As the 119th President of the National Medical Association (NMA), I am the thirteenth woman to hold this position in the organization’s 124-year history. Also, I’ve been the third woman to hold this position in four years. NMA was founded because African American physicians were not allowed to join the AMA. We are the collective force for African American physicians for parity, justice and medicine.
We are making strides in other areas, also. The 2018 change in the majority of the U.S. Congress was due to Black women voting at a higher rate of all other groups. We are a larger percentage in the workforce (62.2% of us are employees), and between 2004 and 2014 the number of Black women with a bachelor’s degrees increased 23.9%. Also, the numbers of businesses owned by Black women increased by 178% between 2002 and 2012 — the largest increase among all racial and ethnic groups of women.
We also know that there are many areas that need improvement. For example, 16.5% of Black women lack health insurance coverage. Our incidence of AIDS is five times higher than other racial and ethnic groups of women. And we have a 24.6% incidence of poverty, which is higher than all groups of men and women, except Native American women (24.8%).
Recent statistics also show that women and African American physicians have lower incomes than men and whites. As women progress in academia, fewer of us are associate and full professors. African American female medical students are also more likely to be victims of sexual harassment.
I write about our successes and our struggles to remind everyone that despite the urgency and crisis that is going on with Black men (which includes issues such as the lack of Black men in medicine and higher mortality rates for Black men for many diseases) we need to address some challenging and different issues for our women also.
We are dealing with lower pay, slow to no advancement in academia, and sexual harassment. Suicide is higher for physicians and even higher for female physicians. Addressing these issues during and after my presidency helped to achieve progress in the awareness of the problem and solutions. The Pandemic has accentuated some of these issues and the recent episodes of racial strife gives hope that things will change for the better, if not in my lifetime, hopefully for the next generation.
It will take Black men and women physicians to find answers to the crisis of the lack of Black men in medicine. And it will take both groups to eliminate the sexual harassment of medical students.
As NMA President, I spoke, hosted programs, and attended meetings that stressed collaboration with other organizations to achieve our organizational goals. We must continue to work together to survive and thrive, as we have for the past 400 years. And as Black physicians united, we celebrate 125 years as our National Medical Association.

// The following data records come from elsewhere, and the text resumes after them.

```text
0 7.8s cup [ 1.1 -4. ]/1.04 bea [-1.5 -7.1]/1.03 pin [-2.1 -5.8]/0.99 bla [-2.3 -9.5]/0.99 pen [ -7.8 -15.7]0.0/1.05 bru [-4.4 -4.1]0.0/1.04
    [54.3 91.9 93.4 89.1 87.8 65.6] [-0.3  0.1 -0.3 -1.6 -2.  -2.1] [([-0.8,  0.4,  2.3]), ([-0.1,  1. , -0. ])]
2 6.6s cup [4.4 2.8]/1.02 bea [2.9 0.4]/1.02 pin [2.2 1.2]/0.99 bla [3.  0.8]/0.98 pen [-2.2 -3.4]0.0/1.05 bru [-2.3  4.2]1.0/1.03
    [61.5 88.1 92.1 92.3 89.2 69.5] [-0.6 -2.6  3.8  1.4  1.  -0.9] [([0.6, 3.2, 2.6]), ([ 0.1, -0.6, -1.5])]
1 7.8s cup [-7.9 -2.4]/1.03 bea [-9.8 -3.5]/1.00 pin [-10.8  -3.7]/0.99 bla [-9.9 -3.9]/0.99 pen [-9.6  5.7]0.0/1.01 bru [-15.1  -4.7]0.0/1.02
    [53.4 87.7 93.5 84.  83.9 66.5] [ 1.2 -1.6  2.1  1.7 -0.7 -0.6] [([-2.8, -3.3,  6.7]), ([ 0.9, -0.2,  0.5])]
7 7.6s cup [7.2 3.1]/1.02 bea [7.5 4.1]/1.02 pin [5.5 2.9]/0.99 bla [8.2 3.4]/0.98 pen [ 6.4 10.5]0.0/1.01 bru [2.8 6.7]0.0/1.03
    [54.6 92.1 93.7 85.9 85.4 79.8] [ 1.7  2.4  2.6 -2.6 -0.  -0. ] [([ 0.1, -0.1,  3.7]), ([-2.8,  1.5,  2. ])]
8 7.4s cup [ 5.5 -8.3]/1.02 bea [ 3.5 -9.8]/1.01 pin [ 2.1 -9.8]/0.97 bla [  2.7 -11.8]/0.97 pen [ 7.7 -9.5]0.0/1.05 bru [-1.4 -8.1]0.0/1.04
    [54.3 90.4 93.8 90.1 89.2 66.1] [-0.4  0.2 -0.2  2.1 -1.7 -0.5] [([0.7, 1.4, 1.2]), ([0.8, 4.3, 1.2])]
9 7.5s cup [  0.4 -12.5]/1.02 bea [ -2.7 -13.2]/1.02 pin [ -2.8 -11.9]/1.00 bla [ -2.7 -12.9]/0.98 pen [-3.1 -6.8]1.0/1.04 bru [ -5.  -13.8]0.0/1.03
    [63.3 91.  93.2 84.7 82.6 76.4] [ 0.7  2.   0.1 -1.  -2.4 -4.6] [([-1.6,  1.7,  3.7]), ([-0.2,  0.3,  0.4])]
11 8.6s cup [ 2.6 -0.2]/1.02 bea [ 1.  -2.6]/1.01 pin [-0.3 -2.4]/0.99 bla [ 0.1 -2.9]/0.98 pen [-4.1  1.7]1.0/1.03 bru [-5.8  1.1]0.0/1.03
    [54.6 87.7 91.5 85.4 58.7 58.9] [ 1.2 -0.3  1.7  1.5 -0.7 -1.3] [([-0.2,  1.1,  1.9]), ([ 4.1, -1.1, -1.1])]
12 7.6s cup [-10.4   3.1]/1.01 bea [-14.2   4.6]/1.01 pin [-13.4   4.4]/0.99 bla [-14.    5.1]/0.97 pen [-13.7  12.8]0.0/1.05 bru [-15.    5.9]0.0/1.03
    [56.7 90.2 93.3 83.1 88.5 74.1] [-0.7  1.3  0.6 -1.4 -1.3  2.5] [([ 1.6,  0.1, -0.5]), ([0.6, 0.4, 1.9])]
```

Dr. Lubin-Johnson has been an advocate of quality healthcare for all and is the 119th President of the National Medical Association. In its 123-year history, she is the third President and first woman to have served as President, Speaker of the House Delegates and Chair of the Board of Trustees.
She was in the last class to finish her Medical Degree in 3 years from Southern Illinois University and completed Internal Medicine at St. Joseph’s Hospital in Chicago. Dr. Lubin-Johnson was in private practice for 29 years and served on various committees at 2 hospitals on the Southside of Chicago.
Dr. Lubin-Johnson is Chair of the Women’s Physician Section and has been Chair of the Minority Affairs Section of the American Medical Association. She is a member of the American College of Physicians, Life-member of the Student National Medical Association and Alpha Kappa Alpha Sorority, Inc. and a founding advisory member of TimesUp Healthcare. With the pandemic, she felt a need to serve and is a member of the Illinois Department of Public Health COVID-19 Equity Team and the Illinois Lieutenant Governor Health Equity Task Force.
She believes in the need for wellness and preventive care to prevent physician burnout and is laser-focused on increasing the numbers of African Americans entering and completing medical school and completing residency.